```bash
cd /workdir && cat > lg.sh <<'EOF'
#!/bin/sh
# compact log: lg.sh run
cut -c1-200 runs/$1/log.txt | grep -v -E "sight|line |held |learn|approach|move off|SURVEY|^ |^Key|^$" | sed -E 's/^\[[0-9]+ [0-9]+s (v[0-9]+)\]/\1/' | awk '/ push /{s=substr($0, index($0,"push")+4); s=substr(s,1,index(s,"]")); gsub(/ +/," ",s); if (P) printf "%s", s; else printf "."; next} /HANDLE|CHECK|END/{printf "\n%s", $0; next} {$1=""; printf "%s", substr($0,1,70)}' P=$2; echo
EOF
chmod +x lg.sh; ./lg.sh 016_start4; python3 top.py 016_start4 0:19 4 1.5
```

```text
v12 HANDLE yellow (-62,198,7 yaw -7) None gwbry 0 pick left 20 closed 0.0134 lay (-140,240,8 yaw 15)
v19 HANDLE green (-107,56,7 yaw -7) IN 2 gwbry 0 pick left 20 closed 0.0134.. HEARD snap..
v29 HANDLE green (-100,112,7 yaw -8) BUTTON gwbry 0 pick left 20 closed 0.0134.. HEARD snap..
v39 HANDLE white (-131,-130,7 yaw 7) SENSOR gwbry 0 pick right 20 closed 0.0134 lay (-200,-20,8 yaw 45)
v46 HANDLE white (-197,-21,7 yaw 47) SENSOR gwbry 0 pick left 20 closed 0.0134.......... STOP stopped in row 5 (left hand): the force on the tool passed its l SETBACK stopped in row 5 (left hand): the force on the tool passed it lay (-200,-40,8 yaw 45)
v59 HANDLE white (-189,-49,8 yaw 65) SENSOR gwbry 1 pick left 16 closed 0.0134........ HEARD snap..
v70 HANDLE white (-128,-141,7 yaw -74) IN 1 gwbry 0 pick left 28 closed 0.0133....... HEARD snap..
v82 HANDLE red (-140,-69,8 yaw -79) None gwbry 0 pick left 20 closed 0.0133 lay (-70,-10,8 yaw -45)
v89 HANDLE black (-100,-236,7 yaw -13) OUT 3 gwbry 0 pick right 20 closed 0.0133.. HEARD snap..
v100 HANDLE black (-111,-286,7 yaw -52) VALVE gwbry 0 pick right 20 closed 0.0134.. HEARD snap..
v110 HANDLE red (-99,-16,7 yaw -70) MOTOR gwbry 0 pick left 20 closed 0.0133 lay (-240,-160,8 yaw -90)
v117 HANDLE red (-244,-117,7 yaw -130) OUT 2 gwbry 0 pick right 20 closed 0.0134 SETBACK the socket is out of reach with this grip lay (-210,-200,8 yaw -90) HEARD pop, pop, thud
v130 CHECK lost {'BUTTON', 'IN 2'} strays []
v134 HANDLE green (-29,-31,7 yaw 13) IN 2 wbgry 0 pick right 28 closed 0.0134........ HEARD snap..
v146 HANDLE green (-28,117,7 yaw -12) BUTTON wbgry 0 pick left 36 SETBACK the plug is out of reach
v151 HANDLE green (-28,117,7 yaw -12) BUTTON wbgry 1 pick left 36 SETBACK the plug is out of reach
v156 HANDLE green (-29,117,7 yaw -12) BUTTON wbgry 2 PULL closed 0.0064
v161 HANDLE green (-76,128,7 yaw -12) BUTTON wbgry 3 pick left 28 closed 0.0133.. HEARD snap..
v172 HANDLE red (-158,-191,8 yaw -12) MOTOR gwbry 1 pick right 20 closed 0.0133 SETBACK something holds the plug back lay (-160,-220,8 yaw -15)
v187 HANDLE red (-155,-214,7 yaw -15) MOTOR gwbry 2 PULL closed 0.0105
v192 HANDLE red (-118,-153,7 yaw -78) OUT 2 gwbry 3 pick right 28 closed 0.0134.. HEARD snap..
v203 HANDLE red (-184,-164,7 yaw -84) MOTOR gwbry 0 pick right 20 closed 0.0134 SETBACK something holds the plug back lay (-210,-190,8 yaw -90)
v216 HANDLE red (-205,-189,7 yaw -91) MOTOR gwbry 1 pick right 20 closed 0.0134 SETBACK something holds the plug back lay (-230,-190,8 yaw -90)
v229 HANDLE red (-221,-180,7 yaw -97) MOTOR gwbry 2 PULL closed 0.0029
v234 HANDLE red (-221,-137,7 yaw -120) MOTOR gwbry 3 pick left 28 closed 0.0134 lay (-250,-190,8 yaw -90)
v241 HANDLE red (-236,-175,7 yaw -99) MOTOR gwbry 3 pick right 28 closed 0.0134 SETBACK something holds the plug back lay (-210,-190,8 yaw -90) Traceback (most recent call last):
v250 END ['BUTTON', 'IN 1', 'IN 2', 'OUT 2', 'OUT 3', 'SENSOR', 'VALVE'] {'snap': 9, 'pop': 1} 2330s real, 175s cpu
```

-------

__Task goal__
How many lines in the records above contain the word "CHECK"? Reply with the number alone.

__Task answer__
2